Мышибрат открыл окна. Холодный свежий воздух наполнил комнату. Складывая крылья, голуби садились на подоконник и с любопытством заглядывали внутрь. В окнах напротив уже выставили на просушку пухлые полосатые матрацы и пышные подушки.
Озябшая королевна позволила себя одеть. Она съела завтрак и вместе со зверями отправилась в город.
— Даю тебе слово, — сказал капрал Пыпец, — что ты в таком виде не вернёшься в замок, ты должна снова стать красивой.
— И доброй, как раньше, — мяукнул Мышибрат.
На улицах было людно. Толпы горожан сновали взад и вперёд. В пёстрой суматохе мелькали жёлтые и красные бархатные куртки. Шуршало накрахмаленное кружево воротников, звякали на груди золотые цепочки. Матроны, скромно потупив глаза, шли в окружении служанок — румяных смешливых девушек. Проходя мимо них, петух воинственно вскидывал голову и крутил ус.
По неровной, выложенной каменными буханками мостовой громыхали телеги, запряжённые ленивыми волами. Иногда какой-нибудь автомобиль с пронзительными гудками проезжал по улице и внезапно останавливался на ближайшем перекрёстке; тогда из него выскакивал шофёр и, поправив очки, огромной рукояткой заводил пружину. Порой, звеня подвешенными на палке бубенцами, кричали скороходы: «Место светлейшему советнику Иллариону Руптуре!» В застланном бархатном паланкине дремал на подушках дородный советник, а скорчившийся у его ног секретарь читал ему вполголоса Chronique scandaleuse Скандальная хроника (фран.) — перечень беспутств золотой молодежи — из газеты «Голос Тулебы».

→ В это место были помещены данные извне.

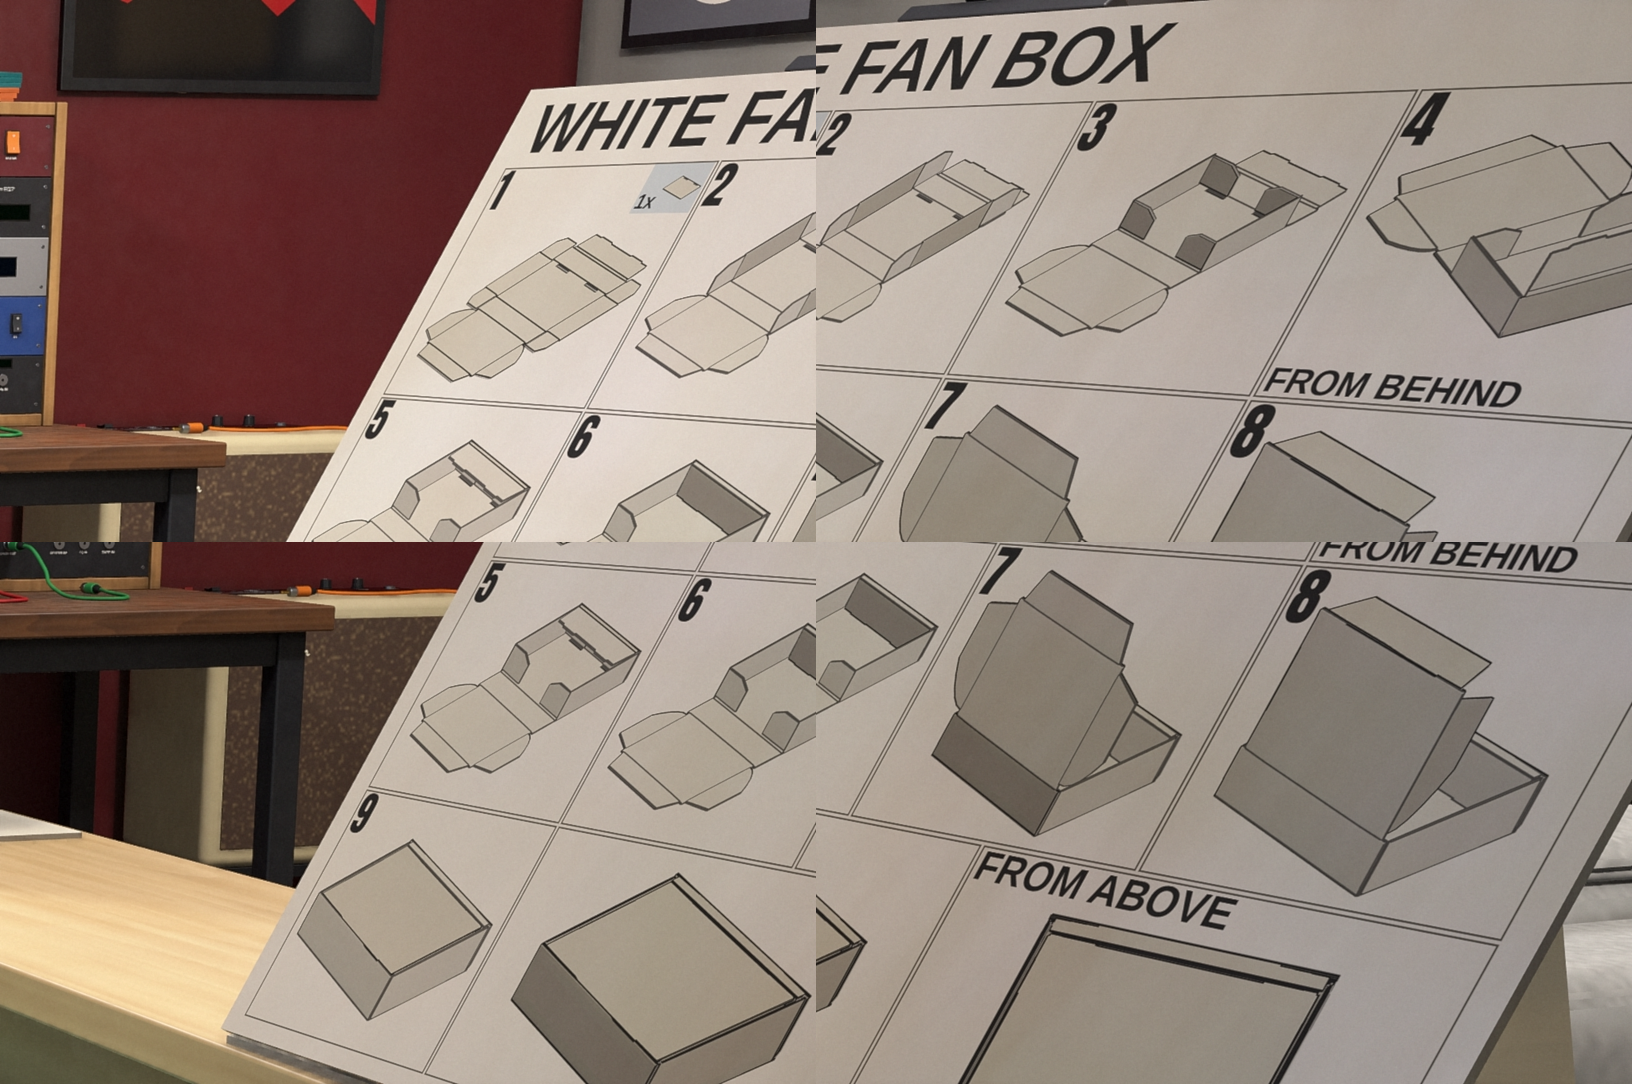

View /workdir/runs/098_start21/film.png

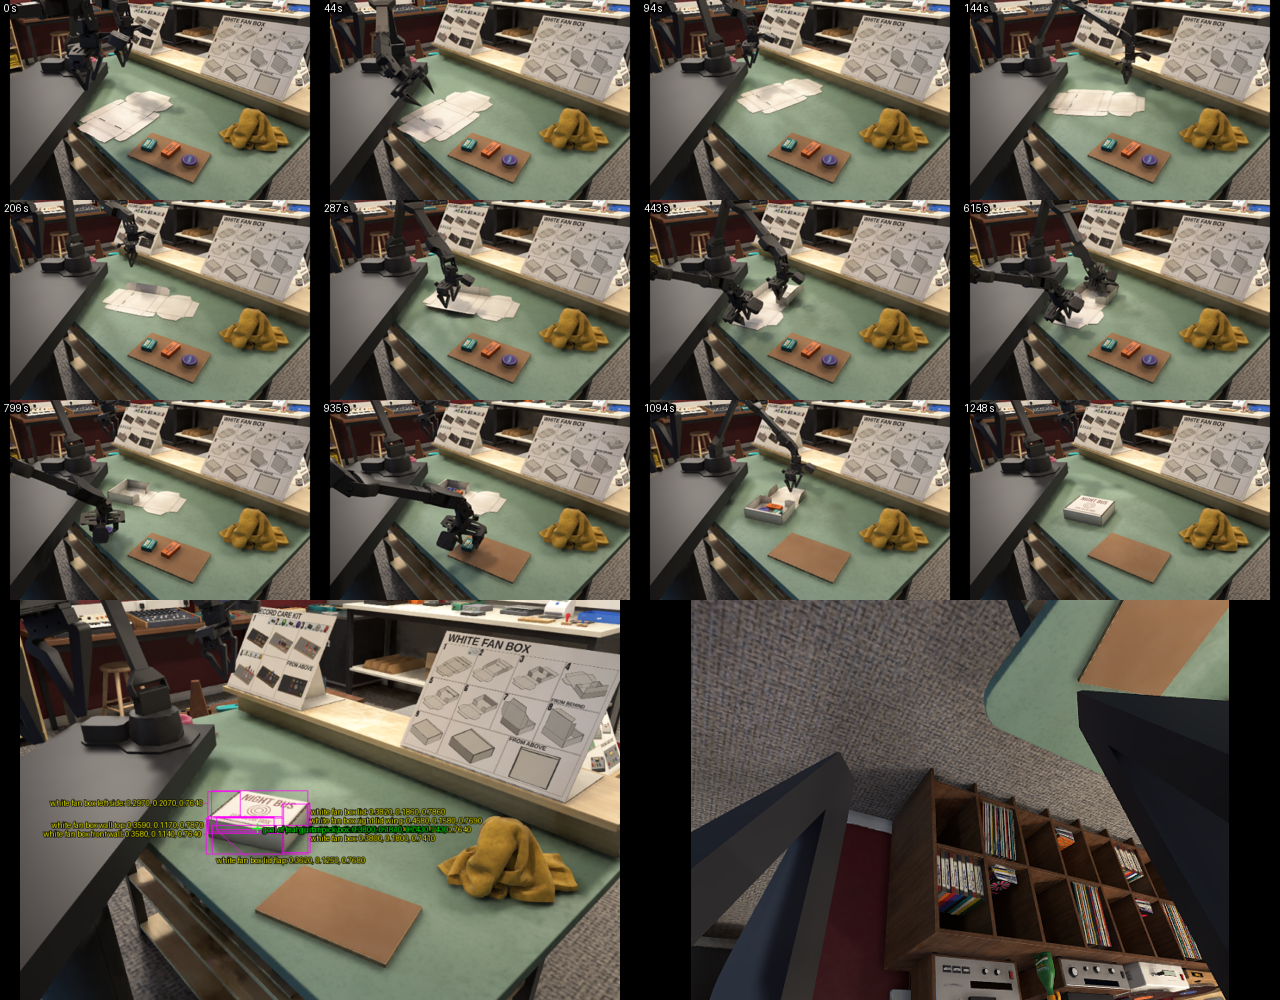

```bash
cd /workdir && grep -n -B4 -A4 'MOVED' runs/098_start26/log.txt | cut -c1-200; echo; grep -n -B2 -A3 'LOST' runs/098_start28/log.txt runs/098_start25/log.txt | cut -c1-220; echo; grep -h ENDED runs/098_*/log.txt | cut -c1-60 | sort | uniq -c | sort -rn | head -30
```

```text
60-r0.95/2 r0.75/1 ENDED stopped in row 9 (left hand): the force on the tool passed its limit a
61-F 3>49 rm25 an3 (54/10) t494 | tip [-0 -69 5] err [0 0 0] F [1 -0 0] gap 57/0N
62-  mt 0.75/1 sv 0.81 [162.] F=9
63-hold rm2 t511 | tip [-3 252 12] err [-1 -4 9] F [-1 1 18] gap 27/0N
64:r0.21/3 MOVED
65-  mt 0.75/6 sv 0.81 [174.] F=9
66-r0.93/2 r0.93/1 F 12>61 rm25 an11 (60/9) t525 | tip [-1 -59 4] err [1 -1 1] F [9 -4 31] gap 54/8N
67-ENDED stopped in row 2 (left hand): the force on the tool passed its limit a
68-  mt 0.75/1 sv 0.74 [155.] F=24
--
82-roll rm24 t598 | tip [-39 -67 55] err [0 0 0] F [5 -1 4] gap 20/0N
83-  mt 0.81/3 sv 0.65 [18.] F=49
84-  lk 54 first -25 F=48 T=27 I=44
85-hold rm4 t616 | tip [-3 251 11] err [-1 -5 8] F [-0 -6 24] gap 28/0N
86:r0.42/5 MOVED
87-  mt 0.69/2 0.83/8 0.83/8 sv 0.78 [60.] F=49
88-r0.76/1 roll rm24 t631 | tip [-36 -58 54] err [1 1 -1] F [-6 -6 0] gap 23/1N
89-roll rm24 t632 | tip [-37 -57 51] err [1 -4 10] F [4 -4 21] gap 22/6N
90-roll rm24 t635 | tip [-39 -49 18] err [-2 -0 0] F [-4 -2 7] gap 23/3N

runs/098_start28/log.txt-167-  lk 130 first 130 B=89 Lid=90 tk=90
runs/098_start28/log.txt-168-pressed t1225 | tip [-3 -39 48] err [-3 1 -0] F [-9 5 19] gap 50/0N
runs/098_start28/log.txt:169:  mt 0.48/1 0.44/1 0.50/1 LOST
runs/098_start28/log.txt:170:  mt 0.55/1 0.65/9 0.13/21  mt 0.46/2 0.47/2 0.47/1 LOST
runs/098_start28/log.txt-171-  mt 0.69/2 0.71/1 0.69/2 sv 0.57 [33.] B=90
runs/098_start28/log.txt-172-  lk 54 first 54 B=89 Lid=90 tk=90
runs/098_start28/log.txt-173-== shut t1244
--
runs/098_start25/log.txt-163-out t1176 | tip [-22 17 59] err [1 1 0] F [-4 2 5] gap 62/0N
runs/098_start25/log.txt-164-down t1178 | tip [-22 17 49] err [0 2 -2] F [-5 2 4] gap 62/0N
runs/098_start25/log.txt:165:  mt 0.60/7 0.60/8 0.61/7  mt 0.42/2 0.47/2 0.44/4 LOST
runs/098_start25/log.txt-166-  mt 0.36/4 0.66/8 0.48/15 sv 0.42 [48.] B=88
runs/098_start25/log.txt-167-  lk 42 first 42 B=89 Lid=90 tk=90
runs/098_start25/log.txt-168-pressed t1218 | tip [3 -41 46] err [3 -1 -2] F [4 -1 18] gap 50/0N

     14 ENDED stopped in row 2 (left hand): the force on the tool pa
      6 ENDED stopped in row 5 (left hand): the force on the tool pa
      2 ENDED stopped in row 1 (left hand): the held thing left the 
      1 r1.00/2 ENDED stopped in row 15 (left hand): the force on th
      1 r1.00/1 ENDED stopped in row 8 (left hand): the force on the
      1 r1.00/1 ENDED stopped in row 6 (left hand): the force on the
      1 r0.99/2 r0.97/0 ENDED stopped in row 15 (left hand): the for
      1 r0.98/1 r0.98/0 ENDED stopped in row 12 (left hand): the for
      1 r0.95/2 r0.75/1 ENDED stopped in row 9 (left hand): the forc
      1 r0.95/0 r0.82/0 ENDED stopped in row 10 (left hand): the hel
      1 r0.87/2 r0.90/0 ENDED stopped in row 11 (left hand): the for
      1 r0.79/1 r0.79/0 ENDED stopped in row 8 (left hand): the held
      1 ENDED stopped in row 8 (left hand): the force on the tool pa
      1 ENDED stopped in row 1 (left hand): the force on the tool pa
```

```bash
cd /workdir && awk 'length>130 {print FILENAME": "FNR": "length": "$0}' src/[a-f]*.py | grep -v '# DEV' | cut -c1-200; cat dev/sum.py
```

Издалека, сверкая солнцем своих доспехов, приближались королевские гвардейцы. Хитраска остановилась и, осмотрев себя в стёкла витрины, поправила локоны и бант на грациозно поднятом хвосте. А петух отсалютовал им шпагой. Гвардейцы ответили ему небрежным кивком, презрительно оглядев его выгоревший и заштопанный мундир. Какое было дело этим придворным франтам до нашего славного ветерана?
На перекрёстках полицейские в красных мундирах с тупыми и сосредоточенными лицами регулировали уличное движение, размахивая белыми палочками. Сидя в стенной нише, слепой от старости дрозд насвистывал на флейте какую-то наивную песенку, и падающие монеты звякали о медную тарелку.
— Мы проведём тебя по Птичьей улице на рынок Аппетитного Чихания, а там ты решишь сама, что делать.
— Что это за название? — удивился Мышибрат.
— Подожди, — увидишь.
Друзья шли переулком Брадобреев, где сверкали бритвы, где цирюльники, запахнув белые халаты, кружились около посетителей, с трудом узнающих своё собственное лицо под пухом кудрявой пены.
— Глядите! — прошептала Хитраска.
Из приоткрытых дверей вышел цыган Нагнёток, только что побритый, благоухающий, со шляпой и с перчатками в руке. Блестящие от брильянтина чёрные волосы отражали осеннее небо. Он что-то весело напевал, и, как спелая вишня в его ухе покачивалась рубиновая серьга.
— Спокойно!
— Не бойтесь, — в этой толпе он нам ничего не сделает.
Друзья забежали под арку ворот и подождали, пока цыган не исчезнет в ближайшем переулке. Пройдя крытую галерею, они вышлу на рынок Аппетитного Чихания. Осеннее солнце освещало площадь, которая переливалась золотым, сапфировым и алым цветом: на земле высились груды овощей, золотые шары дынь были сложены в пирамиды. Над подёрнутыми лёгким паром корзинами со сладкими грушами, румяными яблоками и сливами кружились осы. Еще издалека слышался говор и громкие зазывания торговцев. За рынком виднелись многочисленные вывески ресторанов, булочных и кондитерских. Из гостеприимно распахнутых дверей неслись запахи мускатного ореха, имбиря, гвоздики и тот неуловимый аромат жжёного сахара и варенья, который исходит от свежевыпеченных пирожных. В лазури носились голуби; у колодца, украшенного медными тритонами, скрипело ведро. Восточный купец кричал гортанным голосом, развёртывая пёстрые, словно радуга, шёлковые шали.